Due mesi sono stati lunghi senza il suo Ivan, e lei adesso si getta su di lui abbracciandolo. “Amore!”

“Mi dispiace, Sonia, per averti fatto soffrire. Ma io proprio non riesco a vivere come te. Abbiamo tempi diversi. Il tempo per noi sono due cose diverse”.

“ Solo perché sto dietro agli orari per il mio lavoro?”.
“No! Non è solo per quello! Non vuoi ammettere che vedi la tua vita come un tabellone di un aeroporto. Alle 5 parte il volo per Londra. Alle 5 e un quarto quello per Parigi. Ogni 15 minuti devi controllare i tuoi fogli. La mia vita non la puoi ritenere un insieme di ore, minuti, a cui dedicarmi
come fai ai tuoi degenti. Io non posso essere una cartella clinica dove devi annotare la dose e e per quante volte mi devi somministrare le tue medicine”.

“Stronzo. Neanche la botta che hai preso ti ha sistemato la testa. Facile parlare da uno che non ha che fare con gli orari delle persone. Che passa ore e ore a suonare. Si prepara mesi prima di un cavolo di concerto. La vita rilassata è un tuo privilegio. Io non posso mettere da parte gli orari: a me non è concesso non guardare che ora è.
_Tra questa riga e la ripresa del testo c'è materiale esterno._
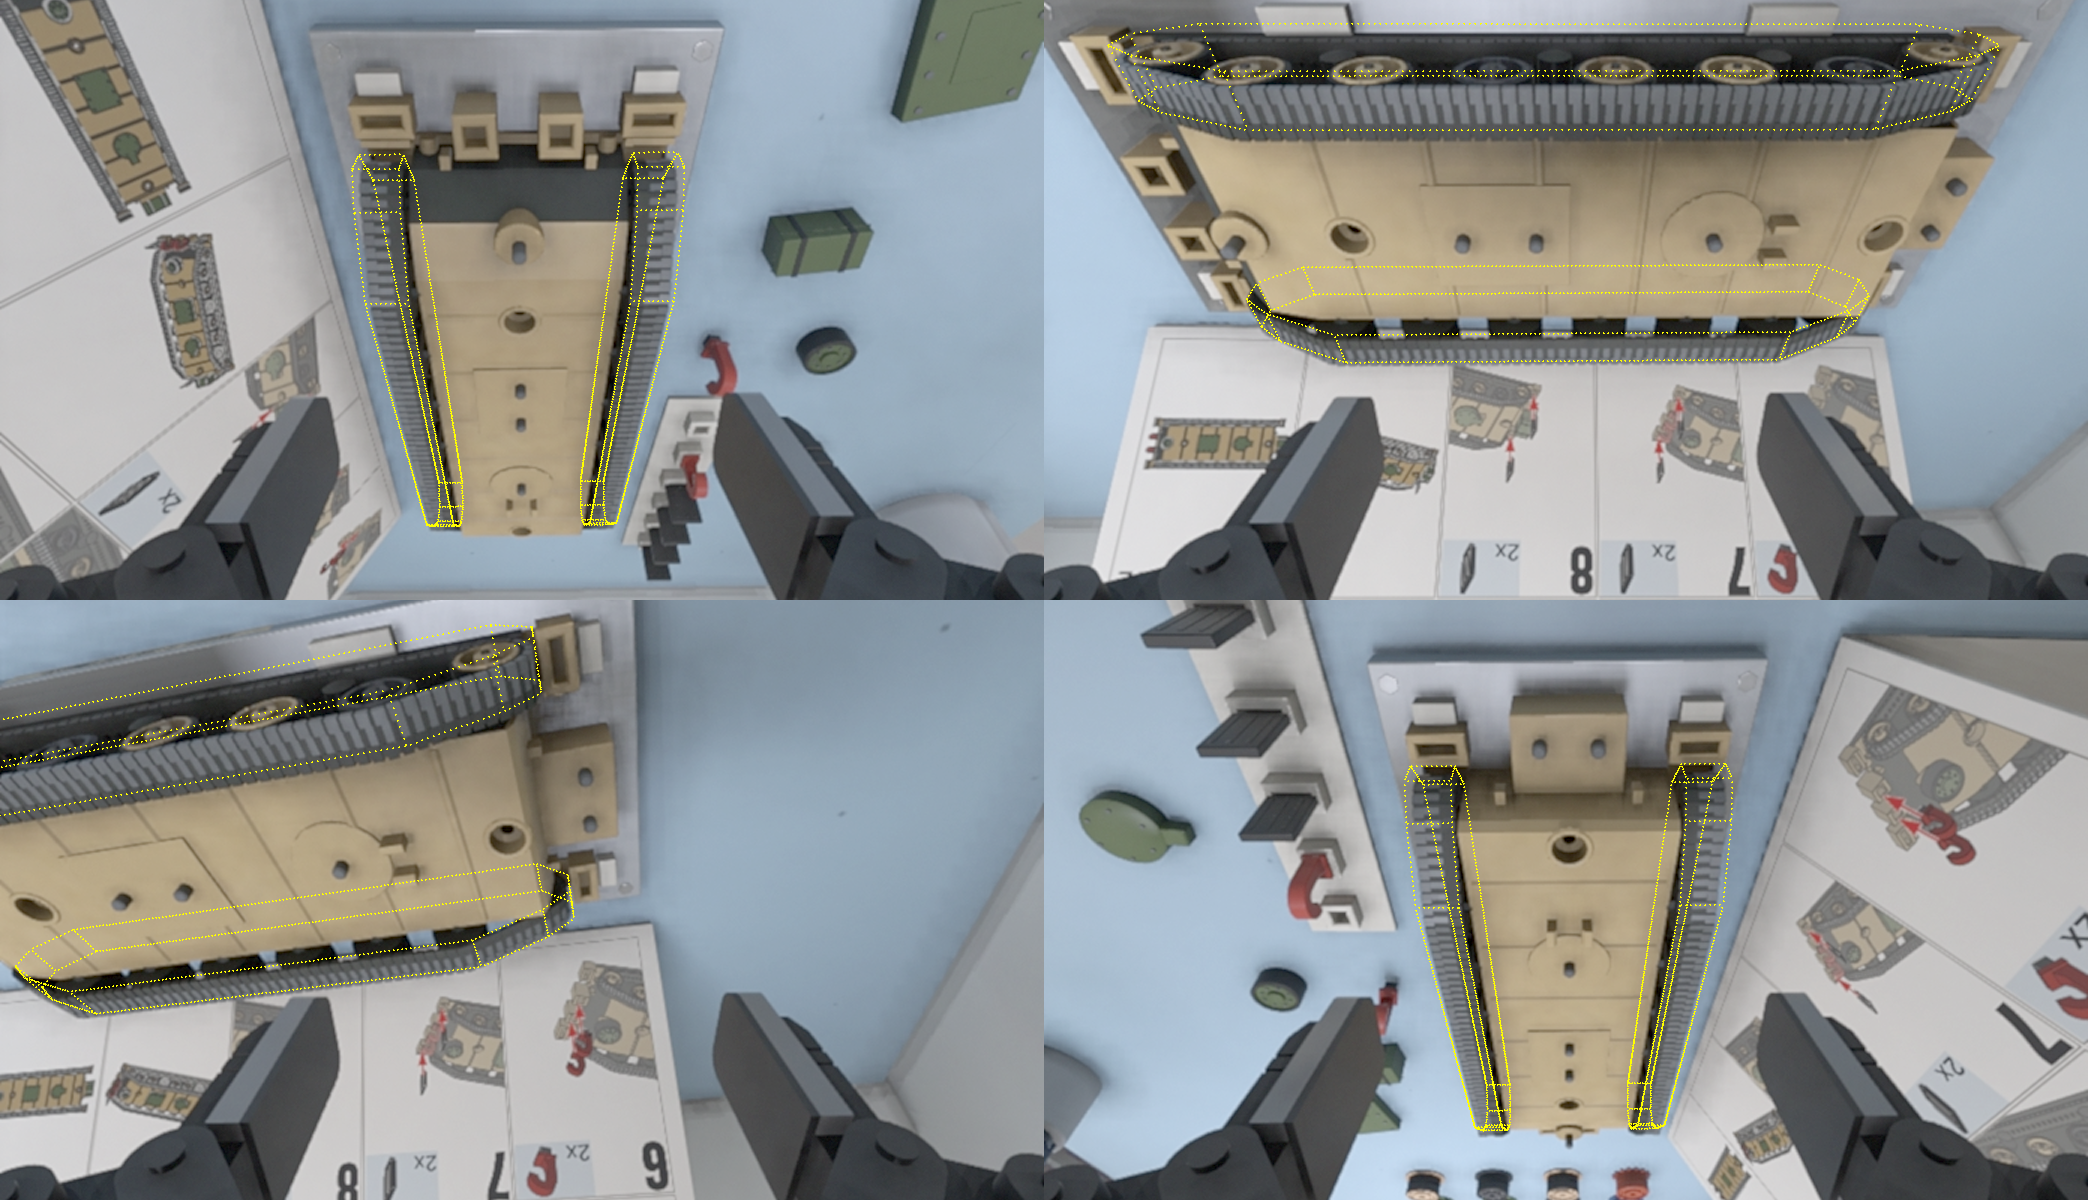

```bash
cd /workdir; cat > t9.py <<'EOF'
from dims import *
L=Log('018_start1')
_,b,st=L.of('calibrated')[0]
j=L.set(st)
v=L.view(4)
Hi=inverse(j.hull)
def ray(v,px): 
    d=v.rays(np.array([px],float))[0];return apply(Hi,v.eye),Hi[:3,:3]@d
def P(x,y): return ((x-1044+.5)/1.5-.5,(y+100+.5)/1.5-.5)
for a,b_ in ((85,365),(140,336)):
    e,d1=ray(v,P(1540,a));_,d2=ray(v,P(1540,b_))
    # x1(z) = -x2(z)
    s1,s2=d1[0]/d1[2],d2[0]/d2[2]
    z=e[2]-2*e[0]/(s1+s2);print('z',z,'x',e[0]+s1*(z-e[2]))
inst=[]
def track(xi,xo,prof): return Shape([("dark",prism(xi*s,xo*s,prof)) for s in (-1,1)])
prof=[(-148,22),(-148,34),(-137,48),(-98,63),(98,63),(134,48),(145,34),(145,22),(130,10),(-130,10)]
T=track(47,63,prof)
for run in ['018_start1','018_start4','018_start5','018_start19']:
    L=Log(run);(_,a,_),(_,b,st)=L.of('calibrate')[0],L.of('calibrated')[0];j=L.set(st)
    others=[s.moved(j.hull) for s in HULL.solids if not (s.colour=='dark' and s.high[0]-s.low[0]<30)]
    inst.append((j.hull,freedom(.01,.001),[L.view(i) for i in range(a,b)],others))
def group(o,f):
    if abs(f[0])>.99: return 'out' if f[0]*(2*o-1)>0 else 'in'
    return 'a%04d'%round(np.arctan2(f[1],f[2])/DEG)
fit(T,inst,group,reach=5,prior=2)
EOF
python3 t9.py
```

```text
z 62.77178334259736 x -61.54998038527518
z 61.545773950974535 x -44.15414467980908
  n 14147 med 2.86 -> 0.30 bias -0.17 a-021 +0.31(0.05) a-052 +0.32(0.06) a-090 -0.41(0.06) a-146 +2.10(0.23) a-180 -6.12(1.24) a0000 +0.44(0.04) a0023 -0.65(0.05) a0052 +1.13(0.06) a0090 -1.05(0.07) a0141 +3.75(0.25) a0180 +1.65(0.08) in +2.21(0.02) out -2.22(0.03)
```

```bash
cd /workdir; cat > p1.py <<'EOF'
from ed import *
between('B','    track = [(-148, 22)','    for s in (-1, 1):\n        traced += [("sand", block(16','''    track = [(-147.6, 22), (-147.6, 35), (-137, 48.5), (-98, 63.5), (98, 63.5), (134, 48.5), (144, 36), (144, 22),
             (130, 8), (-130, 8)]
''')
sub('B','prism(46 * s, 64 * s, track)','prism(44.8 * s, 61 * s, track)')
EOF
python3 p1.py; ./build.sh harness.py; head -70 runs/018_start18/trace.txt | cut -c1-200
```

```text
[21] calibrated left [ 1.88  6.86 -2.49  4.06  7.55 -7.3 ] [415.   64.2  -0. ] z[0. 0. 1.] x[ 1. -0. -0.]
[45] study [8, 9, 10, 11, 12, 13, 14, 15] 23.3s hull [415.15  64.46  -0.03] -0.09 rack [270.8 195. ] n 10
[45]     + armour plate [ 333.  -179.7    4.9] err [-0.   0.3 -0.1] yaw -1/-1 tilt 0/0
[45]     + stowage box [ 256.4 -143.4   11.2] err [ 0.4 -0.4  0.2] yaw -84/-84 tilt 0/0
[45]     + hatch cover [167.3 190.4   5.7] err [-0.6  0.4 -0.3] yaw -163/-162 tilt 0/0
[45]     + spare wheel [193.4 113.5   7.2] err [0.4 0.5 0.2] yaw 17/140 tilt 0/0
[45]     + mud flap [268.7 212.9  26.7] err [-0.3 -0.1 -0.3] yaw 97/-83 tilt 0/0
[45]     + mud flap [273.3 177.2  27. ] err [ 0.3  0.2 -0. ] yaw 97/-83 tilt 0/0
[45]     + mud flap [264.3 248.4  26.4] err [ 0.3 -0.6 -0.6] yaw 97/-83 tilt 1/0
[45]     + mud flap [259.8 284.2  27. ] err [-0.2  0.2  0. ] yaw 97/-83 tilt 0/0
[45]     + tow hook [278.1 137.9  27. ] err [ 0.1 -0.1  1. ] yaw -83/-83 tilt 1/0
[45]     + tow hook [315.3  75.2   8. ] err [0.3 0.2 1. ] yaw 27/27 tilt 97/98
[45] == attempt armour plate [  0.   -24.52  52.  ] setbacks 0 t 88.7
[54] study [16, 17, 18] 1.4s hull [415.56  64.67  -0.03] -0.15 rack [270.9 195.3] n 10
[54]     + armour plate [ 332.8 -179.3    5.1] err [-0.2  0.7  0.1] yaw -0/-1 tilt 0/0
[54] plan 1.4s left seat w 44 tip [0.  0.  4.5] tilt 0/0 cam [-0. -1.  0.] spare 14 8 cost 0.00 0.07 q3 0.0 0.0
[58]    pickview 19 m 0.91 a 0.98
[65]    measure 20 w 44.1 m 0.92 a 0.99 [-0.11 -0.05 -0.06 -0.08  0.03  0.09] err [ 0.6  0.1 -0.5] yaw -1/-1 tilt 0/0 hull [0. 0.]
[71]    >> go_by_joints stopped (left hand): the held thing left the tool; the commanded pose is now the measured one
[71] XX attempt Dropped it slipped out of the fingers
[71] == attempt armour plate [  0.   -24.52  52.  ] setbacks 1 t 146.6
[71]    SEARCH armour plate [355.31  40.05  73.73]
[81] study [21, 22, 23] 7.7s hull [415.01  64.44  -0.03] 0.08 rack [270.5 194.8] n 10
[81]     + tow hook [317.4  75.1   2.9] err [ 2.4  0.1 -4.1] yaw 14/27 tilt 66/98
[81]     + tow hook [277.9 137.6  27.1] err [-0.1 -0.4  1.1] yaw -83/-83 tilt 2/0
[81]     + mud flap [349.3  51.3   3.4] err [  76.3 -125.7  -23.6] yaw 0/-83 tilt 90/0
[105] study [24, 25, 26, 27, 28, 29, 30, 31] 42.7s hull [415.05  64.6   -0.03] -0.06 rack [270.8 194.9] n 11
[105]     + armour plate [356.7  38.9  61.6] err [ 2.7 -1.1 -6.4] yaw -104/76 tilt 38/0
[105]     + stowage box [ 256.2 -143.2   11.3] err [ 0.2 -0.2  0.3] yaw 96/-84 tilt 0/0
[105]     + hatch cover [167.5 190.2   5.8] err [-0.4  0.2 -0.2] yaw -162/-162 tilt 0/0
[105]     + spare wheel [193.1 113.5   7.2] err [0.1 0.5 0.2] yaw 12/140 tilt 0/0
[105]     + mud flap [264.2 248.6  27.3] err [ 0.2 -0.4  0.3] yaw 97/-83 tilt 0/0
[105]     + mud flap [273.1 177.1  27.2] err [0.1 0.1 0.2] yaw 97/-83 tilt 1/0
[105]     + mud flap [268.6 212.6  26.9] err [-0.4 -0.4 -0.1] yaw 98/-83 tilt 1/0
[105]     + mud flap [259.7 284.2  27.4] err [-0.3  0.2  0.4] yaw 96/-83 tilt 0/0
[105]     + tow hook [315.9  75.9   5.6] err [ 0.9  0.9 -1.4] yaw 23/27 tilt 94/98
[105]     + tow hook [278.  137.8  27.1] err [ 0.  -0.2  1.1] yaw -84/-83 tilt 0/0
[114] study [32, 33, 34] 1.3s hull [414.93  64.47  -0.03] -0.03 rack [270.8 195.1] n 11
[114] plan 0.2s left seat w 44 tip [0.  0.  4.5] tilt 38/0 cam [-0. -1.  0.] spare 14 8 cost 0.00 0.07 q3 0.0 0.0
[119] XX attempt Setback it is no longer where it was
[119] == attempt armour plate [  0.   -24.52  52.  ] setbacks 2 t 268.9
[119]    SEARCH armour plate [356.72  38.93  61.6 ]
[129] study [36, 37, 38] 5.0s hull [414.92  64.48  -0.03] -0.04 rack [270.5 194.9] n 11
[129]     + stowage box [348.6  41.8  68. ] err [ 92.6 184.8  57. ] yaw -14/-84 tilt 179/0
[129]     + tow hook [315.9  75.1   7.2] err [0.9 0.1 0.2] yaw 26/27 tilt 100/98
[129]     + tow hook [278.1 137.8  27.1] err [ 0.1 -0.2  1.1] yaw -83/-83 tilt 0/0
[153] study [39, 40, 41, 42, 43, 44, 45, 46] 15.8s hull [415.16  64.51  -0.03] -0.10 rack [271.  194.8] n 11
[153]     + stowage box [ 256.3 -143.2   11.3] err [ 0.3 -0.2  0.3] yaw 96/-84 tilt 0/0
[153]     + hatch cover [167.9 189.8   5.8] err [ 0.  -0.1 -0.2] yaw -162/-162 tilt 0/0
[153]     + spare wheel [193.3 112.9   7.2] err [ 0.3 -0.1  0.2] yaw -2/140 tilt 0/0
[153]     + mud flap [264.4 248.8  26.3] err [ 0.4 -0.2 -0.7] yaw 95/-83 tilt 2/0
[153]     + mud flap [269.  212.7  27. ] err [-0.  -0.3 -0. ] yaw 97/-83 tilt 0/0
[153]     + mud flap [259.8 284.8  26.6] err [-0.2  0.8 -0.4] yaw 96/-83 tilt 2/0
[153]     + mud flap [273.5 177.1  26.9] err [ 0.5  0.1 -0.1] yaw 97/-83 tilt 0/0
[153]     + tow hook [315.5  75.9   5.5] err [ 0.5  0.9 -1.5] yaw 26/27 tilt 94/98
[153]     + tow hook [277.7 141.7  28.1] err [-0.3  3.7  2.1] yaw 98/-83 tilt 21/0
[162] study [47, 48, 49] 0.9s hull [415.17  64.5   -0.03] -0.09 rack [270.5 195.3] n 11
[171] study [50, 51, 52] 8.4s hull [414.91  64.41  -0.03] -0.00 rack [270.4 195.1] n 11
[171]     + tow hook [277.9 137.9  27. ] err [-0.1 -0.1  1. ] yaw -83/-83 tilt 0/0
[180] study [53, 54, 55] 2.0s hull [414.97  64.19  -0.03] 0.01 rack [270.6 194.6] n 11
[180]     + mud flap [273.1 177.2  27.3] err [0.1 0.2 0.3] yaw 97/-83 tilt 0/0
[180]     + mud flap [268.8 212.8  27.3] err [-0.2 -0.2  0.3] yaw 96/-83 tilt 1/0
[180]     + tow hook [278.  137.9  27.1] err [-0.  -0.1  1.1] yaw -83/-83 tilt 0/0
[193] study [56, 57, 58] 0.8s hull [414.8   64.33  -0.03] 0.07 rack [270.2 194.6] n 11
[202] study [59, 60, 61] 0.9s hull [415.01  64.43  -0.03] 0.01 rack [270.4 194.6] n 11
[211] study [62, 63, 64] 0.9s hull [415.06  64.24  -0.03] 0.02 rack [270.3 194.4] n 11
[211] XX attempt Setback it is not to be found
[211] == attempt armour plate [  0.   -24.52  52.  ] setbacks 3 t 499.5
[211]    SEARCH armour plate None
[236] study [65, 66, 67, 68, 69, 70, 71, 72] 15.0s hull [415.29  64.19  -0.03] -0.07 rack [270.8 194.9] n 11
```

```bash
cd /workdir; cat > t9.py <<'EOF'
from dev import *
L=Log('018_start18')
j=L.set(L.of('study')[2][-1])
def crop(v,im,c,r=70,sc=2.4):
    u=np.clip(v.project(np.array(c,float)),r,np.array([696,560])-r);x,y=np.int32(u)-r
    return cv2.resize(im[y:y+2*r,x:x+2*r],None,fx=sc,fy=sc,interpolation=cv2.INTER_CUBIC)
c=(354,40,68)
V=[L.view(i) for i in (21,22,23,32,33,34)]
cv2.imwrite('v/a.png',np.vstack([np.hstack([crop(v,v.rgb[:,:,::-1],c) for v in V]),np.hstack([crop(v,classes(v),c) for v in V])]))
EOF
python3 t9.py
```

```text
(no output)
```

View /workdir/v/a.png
La vita di chi assisto quotidianamente è scandita dai minuti e ogni minuto è un frammento della loro esistenza. Una medicina in ritardo di quindici minuti può essere fatale”.
“Ed è questo il problema tra di noi! Vivere con te è come sentirsi in ospedale. Hai portato l'ospedale dentro casa. Nel nostro letto ci mancava il porta cartella clinica, dove registrare la nostra vita, per i minuti che ti permetti di concedere a noi”.

“Che palle che sei! Dovrei fare la vita che fai tu? Venire con te ai tuoi concerti e muovere le maracas per stare al passo dei tuoi tempi?”.

“Non sarebbe male come idea. Potresti provare col tamburello! Sai, faresti bella figura mentre suoniamo la nostra heavy metal”.

“Ivan finiscila. Sto per riperdere la pazienza. Allora, torni a casa si o no?”.
“Beh, a pensarci bene, come infermiera a domicilio non saresti male!”.

“Deficiente di un bassista. Ti amo!”.


                                                                                                                           ****

Sono le sei del mattino all'interno della terapia intensiva.

“ Ciao, signora Fabbri. Oggi ha 37 di temperatura, 95 di saturazione, 80/140 di pressione. Il dottore le ha dimezzato il ceftriaxone a 250 mg ogni sei ore. Sta migliorando e tra poco potremo risvegliarla dal coma farmacologico. Sarà felice di rivedere i suoi cari”.

Ma lei non le ha  risposto. Però appare felice. Forse ha sentito cosa le ha detto.